Pediatric bronchial Dieulafoy's disease with bronchial artery embolization: two case reports

Abstract

Background: Bronchial Dieulafoy's disease (BDD) is a vascular malformation characterized by the presence of a dysplastic artery in the bronchial submucosa. It is very rare in children but potentially fatal due to life-threatening hemoptysis.

Case description: An 8-year-old boy and a 6-year-old girl were referred to our hospital with recurrent moderate to massive hemoptysis. Intraluminal protrusions with a tendency to bleed were found by bronchoscopy in both patients. Computed tomography angiography (CTA) revealed an abnormal bronchial artery in one patient and a small intraluminal nodule with contrast enhancement in the other. An enlarged bronchial artery and bronchial-to-pulmonary fistulae corresponding to the lesion site were detected by bronchial arteriography in both patients. Based on the radiological findings, the diagnosis of BDD was established. Subsequent bronchial artery embolization (BAE) was successful, and no recurrence of hemoptysis was observed during the 15- to 18-month follow-up.
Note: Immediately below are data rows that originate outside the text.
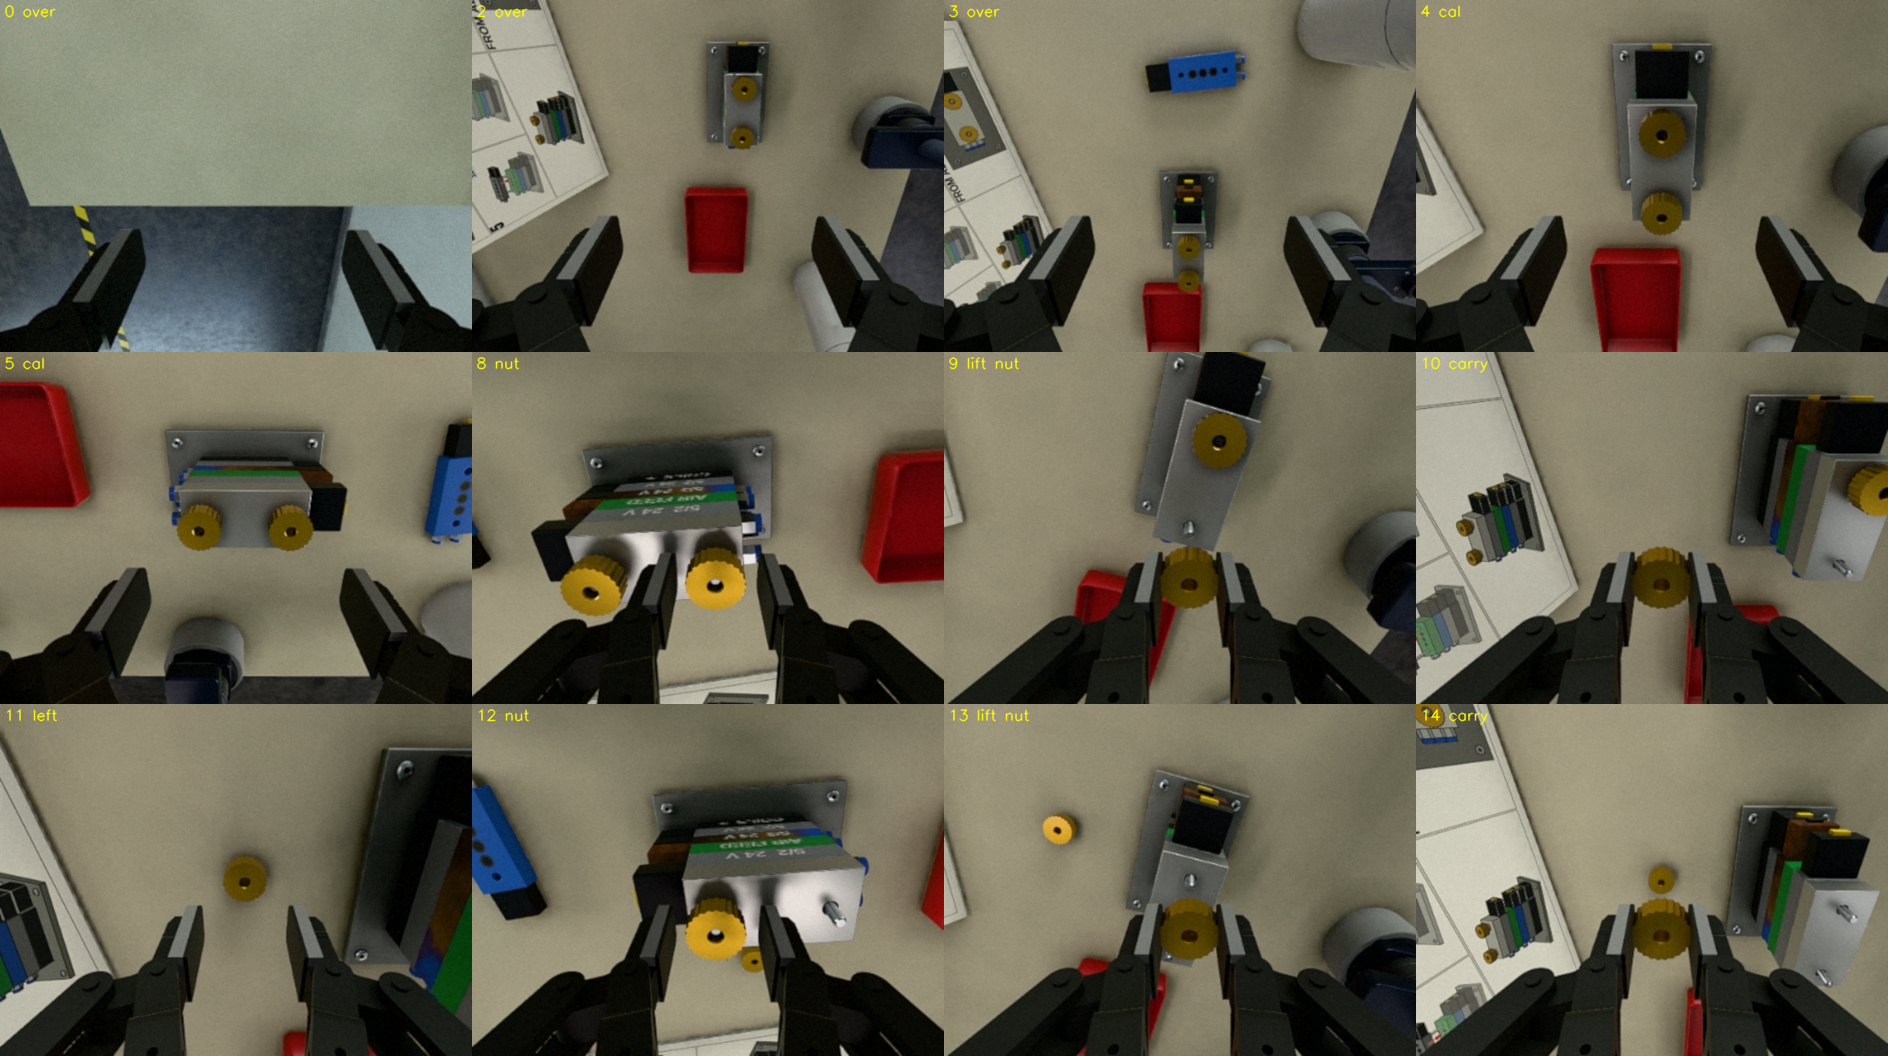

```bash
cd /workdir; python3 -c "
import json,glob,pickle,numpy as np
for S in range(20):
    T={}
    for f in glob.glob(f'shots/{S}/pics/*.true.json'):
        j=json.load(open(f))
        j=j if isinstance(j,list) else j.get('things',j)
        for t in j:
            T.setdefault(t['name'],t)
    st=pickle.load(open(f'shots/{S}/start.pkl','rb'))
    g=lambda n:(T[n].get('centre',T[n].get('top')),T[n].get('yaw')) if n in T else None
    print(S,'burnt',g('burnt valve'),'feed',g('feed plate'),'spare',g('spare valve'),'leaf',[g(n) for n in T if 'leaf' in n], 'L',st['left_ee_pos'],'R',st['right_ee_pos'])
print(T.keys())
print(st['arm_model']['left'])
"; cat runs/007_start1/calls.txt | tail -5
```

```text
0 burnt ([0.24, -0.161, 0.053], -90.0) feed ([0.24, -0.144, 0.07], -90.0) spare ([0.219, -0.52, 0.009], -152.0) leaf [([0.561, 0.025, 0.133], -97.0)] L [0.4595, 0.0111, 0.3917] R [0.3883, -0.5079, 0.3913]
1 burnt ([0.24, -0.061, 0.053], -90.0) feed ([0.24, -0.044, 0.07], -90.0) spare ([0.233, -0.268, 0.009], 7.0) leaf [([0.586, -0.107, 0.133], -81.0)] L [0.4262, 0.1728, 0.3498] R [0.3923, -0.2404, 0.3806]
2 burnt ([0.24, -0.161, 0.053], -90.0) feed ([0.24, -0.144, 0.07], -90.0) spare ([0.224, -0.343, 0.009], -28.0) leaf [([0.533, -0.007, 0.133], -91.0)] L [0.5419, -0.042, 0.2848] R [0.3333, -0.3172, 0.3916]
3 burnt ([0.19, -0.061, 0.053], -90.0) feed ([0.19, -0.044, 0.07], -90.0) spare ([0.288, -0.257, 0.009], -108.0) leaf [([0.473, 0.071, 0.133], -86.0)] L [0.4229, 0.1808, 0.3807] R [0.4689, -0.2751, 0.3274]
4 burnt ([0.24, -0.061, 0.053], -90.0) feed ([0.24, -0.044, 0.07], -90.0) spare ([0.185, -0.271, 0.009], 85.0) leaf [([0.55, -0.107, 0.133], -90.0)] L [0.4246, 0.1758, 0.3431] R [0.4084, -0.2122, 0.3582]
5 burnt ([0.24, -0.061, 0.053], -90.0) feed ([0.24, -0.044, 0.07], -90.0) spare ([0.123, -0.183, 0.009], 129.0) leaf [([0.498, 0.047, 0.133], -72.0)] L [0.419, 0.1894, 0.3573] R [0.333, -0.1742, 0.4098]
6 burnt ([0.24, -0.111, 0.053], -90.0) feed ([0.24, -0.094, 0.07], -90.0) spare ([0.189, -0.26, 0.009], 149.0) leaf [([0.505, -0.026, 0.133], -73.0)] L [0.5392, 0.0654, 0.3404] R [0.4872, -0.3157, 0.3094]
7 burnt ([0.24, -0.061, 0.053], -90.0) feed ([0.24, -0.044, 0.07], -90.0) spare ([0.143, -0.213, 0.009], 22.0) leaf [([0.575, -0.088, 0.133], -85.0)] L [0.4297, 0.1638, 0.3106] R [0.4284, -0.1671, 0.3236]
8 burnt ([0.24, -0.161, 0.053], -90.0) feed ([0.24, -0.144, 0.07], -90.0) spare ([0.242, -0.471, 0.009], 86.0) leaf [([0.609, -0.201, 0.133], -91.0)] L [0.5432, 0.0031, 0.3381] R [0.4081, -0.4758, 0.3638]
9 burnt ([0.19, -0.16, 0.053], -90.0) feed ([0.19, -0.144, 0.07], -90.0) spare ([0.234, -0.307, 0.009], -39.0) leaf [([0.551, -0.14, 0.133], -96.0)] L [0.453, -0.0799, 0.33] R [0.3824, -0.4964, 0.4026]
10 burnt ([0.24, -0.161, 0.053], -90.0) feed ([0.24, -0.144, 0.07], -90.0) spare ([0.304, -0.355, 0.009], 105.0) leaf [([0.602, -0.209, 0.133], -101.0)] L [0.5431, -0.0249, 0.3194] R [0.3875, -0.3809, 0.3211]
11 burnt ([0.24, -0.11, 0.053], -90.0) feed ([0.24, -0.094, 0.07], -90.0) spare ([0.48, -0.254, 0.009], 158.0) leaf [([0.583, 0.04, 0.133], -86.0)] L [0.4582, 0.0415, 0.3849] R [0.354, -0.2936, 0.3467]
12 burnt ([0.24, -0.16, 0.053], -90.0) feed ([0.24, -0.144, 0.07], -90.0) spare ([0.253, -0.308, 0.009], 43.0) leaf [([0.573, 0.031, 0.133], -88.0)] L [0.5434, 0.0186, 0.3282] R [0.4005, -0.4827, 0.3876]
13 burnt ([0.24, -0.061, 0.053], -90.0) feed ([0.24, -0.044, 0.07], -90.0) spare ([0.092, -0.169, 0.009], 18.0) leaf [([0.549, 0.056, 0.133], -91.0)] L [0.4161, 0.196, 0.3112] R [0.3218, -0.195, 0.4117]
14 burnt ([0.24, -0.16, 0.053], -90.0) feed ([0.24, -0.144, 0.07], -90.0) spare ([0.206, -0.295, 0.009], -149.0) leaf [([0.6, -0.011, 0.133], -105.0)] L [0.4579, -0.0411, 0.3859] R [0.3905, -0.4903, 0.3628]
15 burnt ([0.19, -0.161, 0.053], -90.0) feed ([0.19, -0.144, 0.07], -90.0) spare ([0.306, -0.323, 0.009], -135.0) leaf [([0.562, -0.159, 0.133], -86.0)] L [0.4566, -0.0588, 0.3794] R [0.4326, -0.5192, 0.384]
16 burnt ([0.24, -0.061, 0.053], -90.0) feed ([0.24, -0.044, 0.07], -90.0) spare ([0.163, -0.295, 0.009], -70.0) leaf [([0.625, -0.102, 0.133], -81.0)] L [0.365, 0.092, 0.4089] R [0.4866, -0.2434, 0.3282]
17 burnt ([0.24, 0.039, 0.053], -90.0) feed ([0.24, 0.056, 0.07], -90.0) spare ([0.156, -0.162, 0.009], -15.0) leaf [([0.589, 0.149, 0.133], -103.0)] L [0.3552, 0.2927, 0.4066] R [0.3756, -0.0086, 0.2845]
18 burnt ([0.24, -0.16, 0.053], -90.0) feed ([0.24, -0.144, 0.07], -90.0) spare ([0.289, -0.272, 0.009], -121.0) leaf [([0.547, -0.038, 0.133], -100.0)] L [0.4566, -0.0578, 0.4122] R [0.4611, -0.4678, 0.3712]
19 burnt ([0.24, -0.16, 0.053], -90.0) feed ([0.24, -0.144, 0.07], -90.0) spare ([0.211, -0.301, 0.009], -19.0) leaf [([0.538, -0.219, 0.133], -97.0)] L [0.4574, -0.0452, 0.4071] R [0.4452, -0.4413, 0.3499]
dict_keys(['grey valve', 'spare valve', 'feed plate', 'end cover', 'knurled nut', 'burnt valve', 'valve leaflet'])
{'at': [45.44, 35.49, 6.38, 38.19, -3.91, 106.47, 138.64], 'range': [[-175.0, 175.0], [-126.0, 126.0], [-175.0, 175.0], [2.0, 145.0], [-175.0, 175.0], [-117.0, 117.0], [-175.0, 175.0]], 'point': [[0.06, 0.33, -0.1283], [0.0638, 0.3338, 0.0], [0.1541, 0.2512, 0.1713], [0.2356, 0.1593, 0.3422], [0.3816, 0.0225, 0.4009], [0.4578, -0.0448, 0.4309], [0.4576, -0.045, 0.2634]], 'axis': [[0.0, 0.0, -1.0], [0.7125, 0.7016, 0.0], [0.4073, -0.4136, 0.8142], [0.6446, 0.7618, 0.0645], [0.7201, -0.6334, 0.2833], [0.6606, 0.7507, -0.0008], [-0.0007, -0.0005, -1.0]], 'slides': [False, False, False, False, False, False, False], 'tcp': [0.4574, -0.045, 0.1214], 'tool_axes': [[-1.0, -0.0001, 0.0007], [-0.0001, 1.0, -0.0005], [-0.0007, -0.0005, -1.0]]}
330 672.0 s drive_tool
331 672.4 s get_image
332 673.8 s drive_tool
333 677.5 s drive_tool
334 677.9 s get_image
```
Conclusions: Our cases highlighted the importance of considering BDD in the context of hemoptysis and endobronchial protrusion in children. Bronchial arteriography plays a critical role in diagnosis, especially in cases where CTA does not reveal vascular malformations. Early identification is essential as biopsy is contraindicated. BAE may be an appropriate treatment to improve the prognosis of children with BDD.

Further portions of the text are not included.